Review Summary: A wonderfully crafted album, made by one of industrial's legends.
I hold a special amount of adulation for cEvin Key, as the guy is responsible for some of the greatest industrial albums ever made. Admittedly, I’d never listened to any of his works outside of Skinny Puppy up until now, but it’s hard to argue with the fact he’s played a very prominent role in the genre’s forty-some-year development. And honestly, I didn’t really know what to expect from Resonance
going into it, but I can wholeheartedly say it’s an impressive project to say the least. It’s a sprawling, beautifully produced album that plays more like an abstract soundtrack than an outright conventional record. It’s an LP filled with gorgeous synthetic vistas – a brace of industrialised thickets flowing freely in a vibrantly coloured meadow. In short, it’s a juxtaposition of nature-meets-machinery in the most engaging way possible. “Thirteen” opens in an odd fashion, as it presents a comical linchpin melody that sounds like the theme tune to a satirical spy movie, eliciting a “what the hell am I actually listening to?”

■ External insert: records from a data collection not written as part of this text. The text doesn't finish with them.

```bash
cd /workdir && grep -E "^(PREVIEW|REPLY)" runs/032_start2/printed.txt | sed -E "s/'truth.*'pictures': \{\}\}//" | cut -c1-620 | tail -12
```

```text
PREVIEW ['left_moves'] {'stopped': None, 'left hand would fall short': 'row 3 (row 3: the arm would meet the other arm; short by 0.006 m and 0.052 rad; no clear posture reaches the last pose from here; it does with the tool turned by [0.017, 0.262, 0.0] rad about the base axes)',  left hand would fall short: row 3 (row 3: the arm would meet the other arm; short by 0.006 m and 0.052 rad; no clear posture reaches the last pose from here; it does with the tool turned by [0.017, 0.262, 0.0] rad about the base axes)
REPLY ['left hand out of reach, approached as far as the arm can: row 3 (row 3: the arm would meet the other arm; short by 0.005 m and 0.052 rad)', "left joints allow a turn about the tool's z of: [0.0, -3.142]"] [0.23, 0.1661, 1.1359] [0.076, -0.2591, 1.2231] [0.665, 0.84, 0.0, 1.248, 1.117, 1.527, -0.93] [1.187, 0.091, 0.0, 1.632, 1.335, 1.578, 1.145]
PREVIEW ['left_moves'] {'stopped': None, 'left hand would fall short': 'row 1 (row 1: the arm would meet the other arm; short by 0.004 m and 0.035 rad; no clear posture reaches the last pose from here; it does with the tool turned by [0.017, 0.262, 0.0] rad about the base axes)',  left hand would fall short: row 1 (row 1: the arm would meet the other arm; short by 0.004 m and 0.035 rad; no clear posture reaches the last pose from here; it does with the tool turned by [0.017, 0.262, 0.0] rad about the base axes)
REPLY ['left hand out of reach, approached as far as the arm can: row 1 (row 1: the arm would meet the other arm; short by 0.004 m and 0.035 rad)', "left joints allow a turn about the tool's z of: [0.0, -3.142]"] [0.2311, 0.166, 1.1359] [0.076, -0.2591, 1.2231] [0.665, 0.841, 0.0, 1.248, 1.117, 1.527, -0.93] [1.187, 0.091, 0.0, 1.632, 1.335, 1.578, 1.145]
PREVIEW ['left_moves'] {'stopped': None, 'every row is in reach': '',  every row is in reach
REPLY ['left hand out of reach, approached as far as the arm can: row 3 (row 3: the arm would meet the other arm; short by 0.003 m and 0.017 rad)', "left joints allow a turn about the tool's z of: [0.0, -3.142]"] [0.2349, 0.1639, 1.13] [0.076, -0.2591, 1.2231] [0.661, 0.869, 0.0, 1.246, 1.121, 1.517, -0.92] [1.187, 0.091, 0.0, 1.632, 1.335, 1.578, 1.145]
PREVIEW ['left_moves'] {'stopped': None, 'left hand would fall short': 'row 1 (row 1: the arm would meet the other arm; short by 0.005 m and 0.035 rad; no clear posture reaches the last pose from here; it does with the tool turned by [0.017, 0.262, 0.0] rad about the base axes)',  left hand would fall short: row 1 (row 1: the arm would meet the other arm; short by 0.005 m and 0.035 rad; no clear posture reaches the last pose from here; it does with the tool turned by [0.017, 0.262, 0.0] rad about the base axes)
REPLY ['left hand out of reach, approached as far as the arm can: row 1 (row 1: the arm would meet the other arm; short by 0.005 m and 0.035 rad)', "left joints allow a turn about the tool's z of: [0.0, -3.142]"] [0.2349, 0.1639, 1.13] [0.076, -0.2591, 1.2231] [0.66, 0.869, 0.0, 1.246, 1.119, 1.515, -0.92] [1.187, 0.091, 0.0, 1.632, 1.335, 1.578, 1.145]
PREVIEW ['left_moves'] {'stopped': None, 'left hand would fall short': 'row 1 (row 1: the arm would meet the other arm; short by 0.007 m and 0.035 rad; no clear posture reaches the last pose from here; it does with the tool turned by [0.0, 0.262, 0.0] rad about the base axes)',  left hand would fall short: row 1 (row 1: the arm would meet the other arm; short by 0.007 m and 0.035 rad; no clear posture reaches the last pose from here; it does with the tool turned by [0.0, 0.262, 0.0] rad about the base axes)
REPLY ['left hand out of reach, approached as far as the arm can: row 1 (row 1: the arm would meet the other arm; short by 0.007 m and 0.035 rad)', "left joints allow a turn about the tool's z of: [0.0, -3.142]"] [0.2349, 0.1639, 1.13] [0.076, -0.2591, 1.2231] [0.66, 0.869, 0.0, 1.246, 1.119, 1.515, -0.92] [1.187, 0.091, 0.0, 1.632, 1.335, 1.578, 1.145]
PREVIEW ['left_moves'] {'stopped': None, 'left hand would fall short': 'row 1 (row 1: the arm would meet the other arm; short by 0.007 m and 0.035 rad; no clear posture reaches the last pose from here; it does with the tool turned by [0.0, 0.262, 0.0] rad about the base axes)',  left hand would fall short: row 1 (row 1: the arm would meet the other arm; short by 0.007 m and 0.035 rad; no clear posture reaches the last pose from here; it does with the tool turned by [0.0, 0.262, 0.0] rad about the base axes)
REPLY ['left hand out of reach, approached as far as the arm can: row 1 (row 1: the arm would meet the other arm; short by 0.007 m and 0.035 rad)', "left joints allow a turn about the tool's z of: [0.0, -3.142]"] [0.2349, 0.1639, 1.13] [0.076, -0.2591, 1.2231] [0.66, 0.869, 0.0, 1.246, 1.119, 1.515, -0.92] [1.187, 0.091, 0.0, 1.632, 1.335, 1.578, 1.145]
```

moment from me, but as the track progressed the more intricate and interesting the instrumental became. It’s a testament to Key’s knowledge and skills as a composer at this point. That silly, sashaying melody quickly became blanketed in a myriad of layers: countermelodies and magnificent, washy synths enveloping the track to make it a greater sum of its parts. If nothing else, the song stands to bolster just how good the production is on this thing going forward.
However, the biggest surprise to come from Resonance
was its uplifting and placid disposition. To me, I associate Key with uncompromising clinical misery, but on here there’s a consistent optimism present – even while you’re sat listening to “Anger is an Acid” lament, there’s an ethereal, grandiose happiness to its sadness. This is, of course, knocked out of the park by IAMX’s excellent vocal take which really drives the song’s tone home. Which, while we’re on the topic, now is probably a good time to mention that Resonance
is chockful of respectable names in the industrial-EDM game. All these guests solidify the LP’s heterogeneous quality, which in turn ramps up the engagement tremendously. It’s a good job too, because this thing runs at just under an hour and thankfully, it doesn’t feel as such. Suffice to say, each guest brings their own individuality to the tracks, leaving a distinct mark on their section of the album while Key ensures everything melds together seamlessly. It’s hard to really pick fault with what the album tries to do in all honesty. I got a Solar Fields kind of vibe from how the album handles its tranquil aesthetics, but there’s enough of cEvin’s signature style imprinted on here to make it sound very much like its own thing.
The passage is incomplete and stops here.